The third session started with a presentation from Xavier Llora and Jose Garcia Moreno-Torres, which introduced a useful twist to LCS’s model making capabilities. Commonly, LCS induce an input-output model from training data that is hypothesised to be appropriate for predicting previously unknown output from completely new input training data. However, when considering the case of two independent testing laboratories that follow supposedly identical testing procedures any inherent differences in these procedures are likely to be highlighted by a drop in prediction performance from the reference to the new data. For such cases, they proposed evolving a ‘pre’ model that transforms the new data’s inputs such that the predictive performance of the first LCS model is restored. Additionally, the evolved transformation may give insight into the procedural difference between the two data sets. Afterwards, Richard Preen’s talk showed how LCS had been applied to the popular and difficult task of financial forecasting with promising results.
Afterwards, Will Browne posed the question on why the application domain of Cognitive Robotics, which is inherently suited to LCS, had not been further explored by the LCS community? New, cheap, robust, fast learning curve and flexible platforms for both software and hardware were reviewed. Presented experimental setup showed LCS controlling software and hardware platforms synchronously through the same services. Furthermore, coupled asynchronous control was presented to show the capabilities of modern platforms for evolutionary cognitive robotic.
In the fourth sessiom, Alex Scheidler presented what was possibly the richest talk of the workshop as it explored a thread that has run through LCS research in a novel and demonstrably workable way. Namely, how to get sub-groups of classifier to form, communicate in a beneficial way and gracefully evolve. Previous corporate classifiers and speciation have shown promise, but additional benefit was shown by allowing the action of selected rules within a Pittsburgh rule group to directly address other groups, and by severely limiting the number of rules that a group could maintain.
Next, Stewart Wilson introduced a potentially revolutionary concept for pattern recognition based on communication and coevolution. Rather than an ‘arms race’ between two competing agents, insight from the competition & cooperation philosophy of LCS was invoked. Two agents are to evolve patterns for communication between themselves with an evolving ‘sniffer’ attempting to intercept the message for its own reward. As a result, the sending agent evolves patterns that are increasingly hard to intercept, such that the receiving agent needs to evolve increasingly more powerful pattern recognisers.

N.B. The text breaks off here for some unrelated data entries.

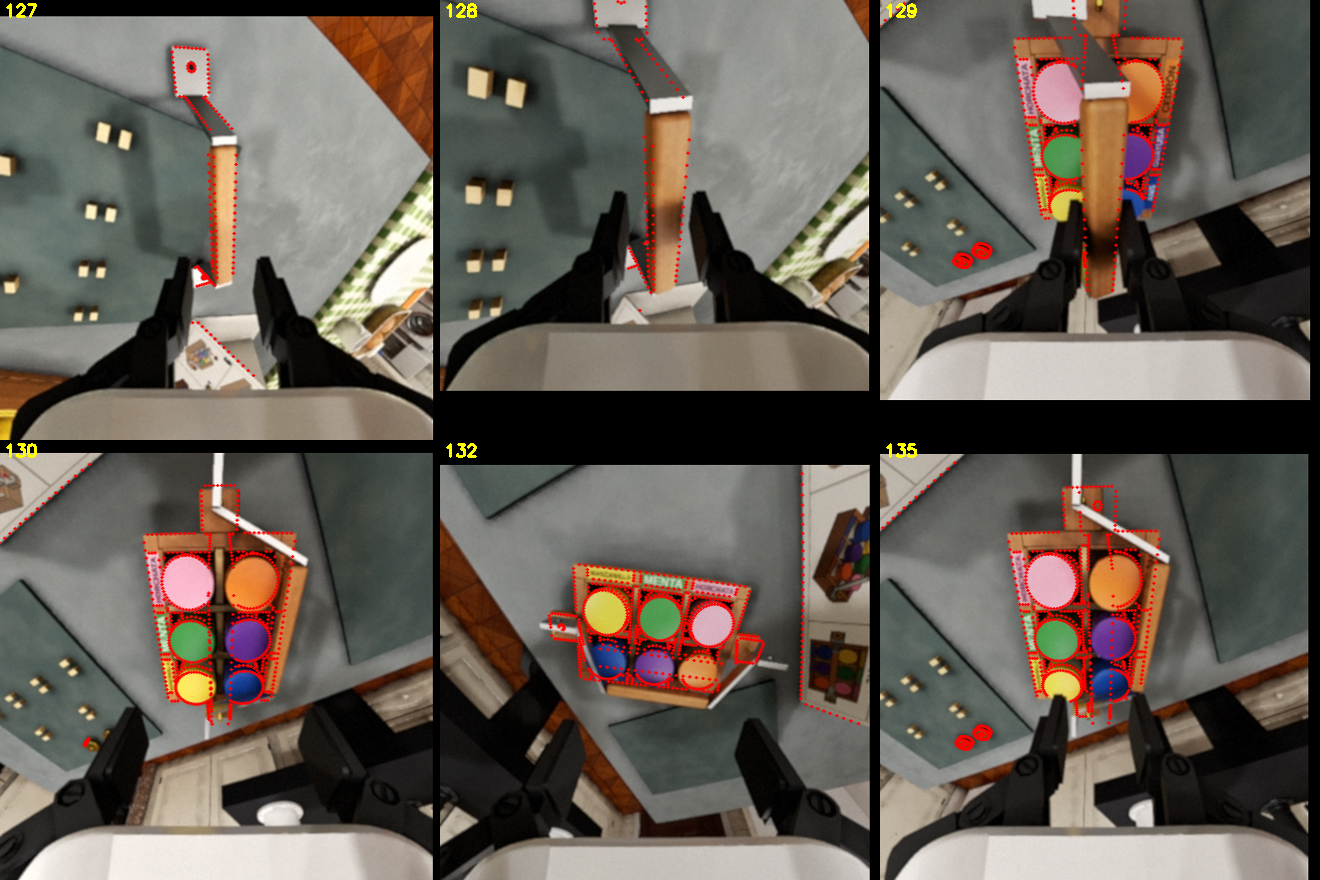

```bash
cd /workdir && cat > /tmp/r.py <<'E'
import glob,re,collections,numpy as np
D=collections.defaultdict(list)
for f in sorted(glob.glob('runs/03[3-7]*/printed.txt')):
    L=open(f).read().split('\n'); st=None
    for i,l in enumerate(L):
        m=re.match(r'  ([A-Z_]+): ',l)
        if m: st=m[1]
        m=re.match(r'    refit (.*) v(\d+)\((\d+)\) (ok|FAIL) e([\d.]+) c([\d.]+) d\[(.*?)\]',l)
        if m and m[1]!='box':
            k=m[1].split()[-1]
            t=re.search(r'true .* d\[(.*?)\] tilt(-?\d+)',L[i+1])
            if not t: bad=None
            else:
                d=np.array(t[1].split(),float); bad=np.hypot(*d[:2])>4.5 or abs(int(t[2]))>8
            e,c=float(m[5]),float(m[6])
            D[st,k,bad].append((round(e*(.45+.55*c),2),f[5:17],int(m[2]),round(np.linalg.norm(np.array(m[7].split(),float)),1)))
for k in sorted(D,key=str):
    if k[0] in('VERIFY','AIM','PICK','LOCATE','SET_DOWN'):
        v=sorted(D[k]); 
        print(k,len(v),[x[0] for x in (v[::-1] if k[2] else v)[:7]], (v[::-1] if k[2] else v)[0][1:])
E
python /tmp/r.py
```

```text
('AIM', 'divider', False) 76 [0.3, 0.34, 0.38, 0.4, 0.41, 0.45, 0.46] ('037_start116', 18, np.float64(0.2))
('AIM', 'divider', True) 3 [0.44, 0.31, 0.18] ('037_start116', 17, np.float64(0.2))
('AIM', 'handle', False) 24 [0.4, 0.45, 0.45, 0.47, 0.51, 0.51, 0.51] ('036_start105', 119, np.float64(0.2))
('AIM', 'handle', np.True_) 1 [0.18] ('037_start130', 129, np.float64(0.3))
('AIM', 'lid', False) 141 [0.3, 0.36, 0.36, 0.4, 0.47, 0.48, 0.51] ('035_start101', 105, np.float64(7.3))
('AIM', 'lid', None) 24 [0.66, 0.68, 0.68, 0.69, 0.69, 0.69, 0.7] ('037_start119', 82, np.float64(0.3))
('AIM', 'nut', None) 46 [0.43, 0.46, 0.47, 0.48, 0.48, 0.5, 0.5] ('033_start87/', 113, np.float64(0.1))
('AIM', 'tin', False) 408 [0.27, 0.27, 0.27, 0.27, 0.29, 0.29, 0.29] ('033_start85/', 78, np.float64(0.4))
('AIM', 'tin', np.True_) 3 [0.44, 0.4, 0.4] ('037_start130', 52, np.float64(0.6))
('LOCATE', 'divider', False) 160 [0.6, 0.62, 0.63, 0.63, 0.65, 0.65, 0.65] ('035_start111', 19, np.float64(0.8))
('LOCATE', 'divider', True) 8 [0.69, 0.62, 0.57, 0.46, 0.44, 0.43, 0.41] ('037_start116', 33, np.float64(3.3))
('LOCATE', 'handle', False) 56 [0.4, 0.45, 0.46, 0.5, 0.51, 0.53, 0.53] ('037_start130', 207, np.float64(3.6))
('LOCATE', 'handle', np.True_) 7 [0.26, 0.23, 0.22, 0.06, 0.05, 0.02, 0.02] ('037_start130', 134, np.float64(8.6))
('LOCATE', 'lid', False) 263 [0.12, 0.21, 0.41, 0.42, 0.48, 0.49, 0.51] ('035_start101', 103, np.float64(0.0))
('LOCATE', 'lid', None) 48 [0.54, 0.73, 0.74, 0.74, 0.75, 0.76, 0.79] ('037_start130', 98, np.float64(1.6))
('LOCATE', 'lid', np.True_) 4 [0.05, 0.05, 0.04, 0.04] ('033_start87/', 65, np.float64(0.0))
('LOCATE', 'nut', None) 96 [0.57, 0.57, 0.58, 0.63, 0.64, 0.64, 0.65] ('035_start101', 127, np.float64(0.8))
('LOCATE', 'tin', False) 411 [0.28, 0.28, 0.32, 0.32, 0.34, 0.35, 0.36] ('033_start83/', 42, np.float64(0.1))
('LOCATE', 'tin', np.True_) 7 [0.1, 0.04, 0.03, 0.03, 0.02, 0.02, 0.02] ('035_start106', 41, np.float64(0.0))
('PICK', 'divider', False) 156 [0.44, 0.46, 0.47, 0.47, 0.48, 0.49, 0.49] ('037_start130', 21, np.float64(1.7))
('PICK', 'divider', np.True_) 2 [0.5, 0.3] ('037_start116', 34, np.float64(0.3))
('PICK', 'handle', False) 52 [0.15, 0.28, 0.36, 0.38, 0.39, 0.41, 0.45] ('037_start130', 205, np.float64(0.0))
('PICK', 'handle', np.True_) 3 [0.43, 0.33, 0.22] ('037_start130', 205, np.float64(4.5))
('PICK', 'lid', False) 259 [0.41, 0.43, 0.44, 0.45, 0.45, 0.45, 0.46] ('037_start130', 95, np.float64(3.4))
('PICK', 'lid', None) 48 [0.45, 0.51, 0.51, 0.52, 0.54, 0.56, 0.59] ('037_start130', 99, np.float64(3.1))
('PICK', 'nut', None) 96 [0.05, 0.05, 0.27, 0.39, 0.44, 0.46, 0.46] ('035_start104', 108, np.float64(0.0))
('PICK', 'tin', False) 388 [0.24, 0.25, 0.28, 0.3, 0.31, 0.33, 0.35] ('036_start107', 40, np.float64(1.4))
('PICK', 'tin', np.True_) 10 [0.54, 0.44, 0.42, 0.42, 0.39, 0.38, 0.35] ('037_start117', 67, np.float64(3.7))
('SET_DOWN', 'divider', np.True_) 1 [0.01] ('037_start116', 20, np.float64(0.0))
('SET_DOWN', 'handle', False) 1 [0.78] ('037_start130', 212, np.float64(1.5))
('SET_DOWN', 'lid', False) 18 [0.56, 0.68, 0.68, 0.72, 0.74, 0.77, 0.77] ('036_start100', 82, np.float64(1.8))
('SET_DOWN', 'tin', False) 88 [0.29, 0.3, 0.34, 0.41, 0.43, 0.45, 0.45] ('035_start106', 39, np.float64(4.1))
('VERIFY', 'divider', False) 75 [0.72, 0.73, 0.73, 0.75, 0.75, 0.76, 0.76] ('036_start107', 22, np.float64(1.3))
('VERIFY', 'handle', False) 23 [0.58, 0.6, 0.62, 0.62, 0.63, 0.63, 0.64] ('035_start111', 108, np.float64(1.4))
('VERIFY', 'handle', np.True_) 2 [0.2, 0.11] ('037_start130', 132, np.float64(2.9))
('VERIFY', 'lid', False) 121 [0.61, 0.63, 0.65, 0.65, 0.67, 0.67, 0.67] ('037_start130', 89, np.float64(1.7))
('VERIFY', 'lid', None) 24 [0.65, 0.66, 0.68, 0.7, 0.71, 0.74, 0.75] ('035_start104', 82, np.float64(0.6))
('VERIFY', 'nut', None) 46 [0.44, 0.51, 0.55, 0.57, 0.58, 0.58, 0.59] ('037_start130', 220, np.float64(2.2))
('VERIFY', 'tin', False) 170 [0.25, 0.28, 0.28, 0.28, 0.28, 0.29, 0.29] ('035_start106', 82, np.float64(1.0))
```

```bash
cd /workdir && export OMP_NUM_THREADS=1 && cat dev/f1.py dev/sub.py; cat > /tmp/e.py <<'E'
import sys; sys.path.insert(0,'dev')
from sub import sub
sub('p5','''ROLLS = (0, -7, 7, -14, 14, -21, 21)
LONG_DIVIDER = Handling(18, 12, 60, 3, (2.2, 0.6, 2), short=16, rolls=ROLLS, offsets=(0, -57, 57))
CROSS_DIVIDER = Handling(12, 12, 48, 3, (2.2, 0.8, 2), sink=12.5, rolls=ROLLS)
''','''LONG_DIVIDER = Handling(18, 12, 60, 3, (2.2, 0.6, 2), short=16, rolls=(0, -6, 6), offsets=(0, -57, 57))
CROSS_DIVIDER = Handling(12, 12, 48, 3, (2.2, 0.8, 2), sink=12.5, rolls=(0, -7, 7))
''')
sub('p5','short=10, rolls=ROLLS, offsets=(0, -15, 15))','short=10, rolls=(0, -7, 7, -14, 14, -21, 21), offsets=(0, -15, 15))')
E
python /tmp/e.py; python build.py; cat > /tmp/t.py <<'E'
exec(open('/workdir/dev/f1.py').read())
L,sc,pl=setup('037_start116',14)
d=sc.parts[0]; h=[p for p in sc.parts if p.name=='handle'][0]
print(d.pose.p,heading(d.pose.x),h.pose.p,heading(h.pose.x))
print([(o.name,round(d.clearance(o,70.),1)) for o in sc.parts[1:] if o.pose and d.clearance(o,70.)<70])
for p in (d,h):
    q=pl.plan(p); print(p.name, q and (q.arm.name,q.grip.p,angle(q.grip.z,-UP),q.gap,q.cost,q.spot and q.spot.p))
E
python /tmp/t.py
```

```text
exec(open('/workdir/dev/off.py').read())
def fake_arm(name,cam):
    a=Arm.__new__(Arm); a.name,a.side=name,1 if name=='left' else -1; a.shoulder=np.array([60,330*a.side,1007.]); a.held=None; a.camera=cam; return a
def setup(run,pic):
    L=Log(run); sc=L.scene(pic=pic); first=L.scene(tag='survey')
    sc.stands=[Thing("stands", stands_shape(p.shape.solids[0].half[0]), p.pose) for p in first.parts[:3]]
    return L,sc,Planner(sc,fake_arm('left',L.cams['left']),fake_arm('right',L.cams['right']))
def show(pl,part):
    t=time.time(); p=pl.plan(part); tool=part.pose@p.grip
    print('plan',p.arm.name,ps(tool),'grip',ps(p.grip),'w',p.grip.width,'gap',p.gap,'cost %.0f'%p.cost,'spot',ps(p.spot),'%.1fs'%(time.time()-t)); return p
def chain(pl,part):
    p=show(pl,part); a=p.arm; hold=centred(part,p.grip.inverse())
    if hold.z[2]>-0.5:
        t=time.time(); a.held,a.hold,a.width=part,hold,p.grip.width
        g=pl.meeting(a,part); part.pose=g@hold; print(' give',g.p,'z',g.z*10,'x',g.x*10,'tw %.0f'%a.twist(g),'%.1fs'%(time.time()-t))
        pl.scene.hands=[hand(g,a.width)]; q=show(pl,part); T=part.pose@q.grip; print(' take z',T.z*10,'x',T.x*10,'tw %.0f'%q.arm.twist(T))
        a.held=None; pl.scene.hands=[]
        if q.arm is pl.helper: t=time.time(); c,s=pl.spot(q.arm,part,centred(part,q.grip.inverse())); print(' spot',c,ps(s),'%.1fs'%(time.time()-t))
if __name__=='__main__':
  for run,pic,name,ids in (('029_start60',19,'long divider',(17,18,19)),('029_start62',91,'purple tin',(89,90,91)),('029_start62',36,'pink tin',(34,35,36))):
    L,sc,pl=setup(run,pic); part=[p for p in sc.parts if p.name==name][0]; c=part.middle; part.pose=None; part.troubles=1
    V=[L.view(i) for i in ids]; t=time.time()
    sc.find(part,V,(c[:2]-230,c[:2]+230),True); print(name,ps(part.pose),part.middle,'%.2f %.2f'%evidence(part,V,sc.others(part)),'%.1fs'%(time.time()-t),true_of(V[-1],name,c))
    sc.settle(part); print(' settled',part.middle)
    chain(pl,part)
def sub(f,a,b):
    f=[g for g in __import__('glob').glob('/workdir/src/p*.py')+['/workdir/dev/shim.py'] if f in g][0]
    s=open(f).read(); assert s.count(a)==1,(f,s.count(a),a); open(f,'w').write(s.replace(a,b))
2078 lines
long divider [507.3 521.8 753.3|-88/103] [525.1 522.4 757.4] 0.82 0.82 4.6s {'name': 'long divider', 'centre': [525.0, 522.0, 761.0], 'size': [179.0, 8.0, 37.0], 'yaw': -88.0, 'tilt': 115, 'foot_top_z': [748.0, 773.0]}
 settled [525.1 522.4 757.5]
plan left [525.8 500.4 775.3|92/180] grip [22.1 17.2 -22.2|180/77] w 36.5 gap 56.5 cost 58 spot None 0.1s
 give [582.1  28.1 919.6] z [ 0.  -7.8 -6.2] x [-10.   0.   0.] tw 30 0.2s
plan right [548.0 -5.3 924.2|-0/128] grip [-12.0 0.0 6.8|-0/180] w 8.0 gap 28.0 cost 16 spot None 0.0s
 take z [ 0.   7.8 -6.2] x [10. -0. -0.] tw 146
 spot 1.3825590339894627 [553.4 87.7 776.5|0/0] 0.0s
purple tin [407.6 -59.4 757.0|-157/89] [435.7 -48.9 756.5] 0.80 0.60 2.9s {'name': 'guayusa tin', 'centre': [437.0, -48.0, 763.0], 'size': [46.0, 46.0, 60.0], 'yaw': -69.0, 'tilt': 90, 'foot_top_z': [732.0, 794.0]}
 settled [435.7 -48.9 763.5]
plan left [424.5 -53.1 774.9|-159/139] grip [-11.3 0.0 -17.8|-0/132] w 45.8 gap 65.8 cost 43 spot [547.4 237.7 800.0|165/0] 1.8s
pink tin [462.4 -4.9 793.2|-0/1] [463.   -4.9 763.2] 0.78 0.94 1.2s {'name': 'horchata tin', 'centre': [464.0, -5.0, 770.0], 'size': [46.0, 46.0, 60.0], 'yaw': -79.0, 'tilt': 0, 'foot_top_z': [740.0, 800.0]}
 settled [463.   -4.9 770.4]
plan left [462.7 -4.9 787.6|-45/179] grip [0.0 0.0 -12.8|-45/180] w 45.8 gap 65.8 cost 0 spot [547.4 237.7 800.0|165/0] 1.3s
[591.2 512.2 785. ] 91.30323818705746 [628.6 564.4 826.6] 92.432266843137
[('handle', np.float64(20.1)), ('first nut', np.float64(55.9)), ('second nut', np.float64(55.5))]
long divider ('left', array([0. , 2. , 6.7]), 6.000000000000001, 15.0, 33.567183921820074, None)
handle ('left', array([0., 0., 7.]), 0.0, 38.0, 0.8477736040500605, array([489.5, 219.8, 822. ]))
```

Notice of the bi-annual international workshop LCS book was given, with the call for the updated papers to follow within the next month. It is worth noting that all recent, relevant LCS work may be submitted even if not submitted to the workshop.
The workshop meal started off in a sub-optimal location with low cost-benefit payoff, which was fortunately rectified by a random walk search of the local neighborhood! A relaxed and friendly way to close a productive workshop.